In this study, 268 men underwent RARP with the surgeon and the assistant exerting traction and countertraction on the NVB to clearly elucidate the intrafascial plane and to achieve better preservation of the NVB. The technique was modified after Walsh was observed performing a RARP in which assistant intervention was minimized. Another 342 men subsequently underwent RARP with this modified technique. The two groups are compared in terms of expected blood loss, operative times, and positive surgical margins (PSMs) as well as functional outcomes using Expanded Prostate Index Composite (EPIC) sexual function and potency scores at 5 mo and 12 mo postoperation. Minimizing physical detraction between the prostate and the NVB resulted in a modest increase in blood loss but not in operating times or PSMs and resulted in significantly superior EPIC sexual function scores at 5 mo postop.
Despite these improvements, however, it must be borne in mind that the primary goal of RARP is cancer control. Although erectile function remains a key functional outcome, surgical refinements toward nerve preservation must be assessed carefully in the context of their oncologic outcome. Although assistance may not be necessary in exerting countertraction of the NVB, the assistant should not be lulled into a sense of complacency and should be actively involved in identification, retraction, mobilization, and preservation of various structures encountered not just in RARP but in all robotic procedures.

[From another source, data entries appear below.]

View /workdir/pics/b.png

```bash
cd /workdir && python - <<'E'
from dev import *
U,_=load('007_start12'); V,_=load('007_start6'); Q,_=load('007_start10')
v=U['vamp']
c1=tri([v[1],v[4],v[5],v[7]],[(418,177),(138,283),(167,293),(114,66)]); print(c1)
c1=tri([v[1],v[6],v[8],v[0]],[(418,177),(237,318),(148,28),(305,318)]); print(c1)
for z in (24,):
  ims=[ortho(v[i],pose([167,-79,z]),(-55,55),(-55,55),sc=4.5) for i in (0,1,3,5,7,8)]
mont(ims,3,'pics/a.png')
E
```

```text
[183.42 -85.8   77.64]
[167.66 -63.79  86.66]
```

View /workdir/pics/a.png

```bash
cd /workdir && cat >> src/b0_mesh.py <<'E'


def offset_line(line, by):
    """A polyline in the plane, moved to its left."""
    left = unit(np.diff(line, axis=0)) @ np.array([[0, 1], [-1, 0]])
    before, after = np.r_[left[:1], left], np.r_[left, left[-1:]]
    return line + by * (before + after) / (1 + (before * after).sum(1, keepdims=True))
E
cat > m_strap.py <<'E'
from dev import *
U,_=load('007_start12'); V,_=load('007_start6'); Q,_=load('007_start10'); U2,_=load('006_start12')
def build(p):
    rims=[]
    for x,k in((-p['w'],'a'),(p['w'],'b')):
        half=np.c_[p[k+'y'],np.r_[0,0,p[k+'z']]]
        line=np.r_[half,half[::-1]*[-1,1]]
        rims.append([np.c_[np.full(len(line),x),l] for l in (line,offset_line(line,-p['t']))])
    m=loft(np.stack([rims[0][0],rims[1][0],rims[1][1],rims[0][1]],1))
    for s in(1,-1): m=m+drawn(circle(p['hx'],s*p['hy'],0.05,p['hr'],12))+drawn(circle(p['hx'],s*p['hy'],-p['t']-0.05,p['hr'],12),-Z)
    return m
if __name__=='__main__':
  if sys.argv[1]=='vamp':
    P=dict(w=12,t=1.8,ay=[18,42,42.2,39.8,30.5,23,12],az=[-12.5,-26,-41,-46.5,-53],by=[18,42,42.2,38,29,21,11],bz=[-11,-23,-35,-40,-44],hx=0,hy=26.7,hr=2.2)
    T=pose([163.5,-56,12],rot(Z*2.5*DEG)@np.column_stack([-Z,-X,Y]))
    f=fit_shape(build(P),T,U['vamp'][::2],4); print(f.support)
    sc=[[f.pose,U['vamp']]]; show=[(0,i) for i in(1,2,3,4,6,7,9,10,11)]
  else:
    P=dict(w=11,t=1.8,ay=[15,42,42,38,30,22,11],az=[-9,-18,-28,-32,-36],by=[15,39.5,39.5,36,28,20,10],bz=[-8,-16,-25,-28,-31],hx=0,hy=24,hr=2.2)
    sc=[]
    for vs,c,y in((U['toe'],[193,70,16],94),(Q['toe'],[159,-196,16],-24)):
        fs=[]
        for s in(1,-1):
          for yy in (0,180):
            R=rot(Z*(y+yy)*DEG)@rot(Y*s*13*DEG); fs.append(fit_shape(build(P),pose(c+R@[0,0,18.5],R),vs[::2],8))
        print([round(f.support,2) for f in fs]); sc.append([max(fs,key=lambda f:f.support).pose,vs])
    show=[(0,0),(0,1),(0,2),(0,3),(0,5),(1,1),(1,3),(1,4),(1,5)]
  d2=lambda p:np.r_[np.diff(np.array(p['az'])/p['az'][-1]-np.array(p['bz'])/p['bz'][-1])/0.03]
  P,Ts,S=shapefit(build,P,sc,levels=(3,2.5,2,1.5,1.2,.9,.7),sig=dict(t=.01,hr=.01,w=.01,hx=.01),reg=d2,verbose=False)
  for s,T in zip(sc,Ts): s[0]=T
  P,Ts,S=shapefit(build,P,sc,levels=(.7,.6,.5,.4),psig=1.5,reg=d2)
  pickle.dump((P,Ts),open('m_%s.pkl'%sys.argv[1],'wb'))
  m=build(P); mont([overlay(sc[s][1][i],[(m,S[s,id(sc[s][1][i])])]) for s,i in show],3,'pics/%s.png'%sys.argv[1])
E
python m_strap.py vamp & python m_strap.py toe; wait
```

Subtle operative interventions such as “reduction of countertraction” cannot be measured objectively. Their impact is best judged in hindsight, years after they have been implemented. Only then do their effects become truly manifest. Importantly, data must always be collected prospectively and evaluated independently to maintain objectivity and to avoid bias that may occur when this review is done by the same surgical team. This paper attains this standard.
Conflicts of interest
The authors have nothing to disclose.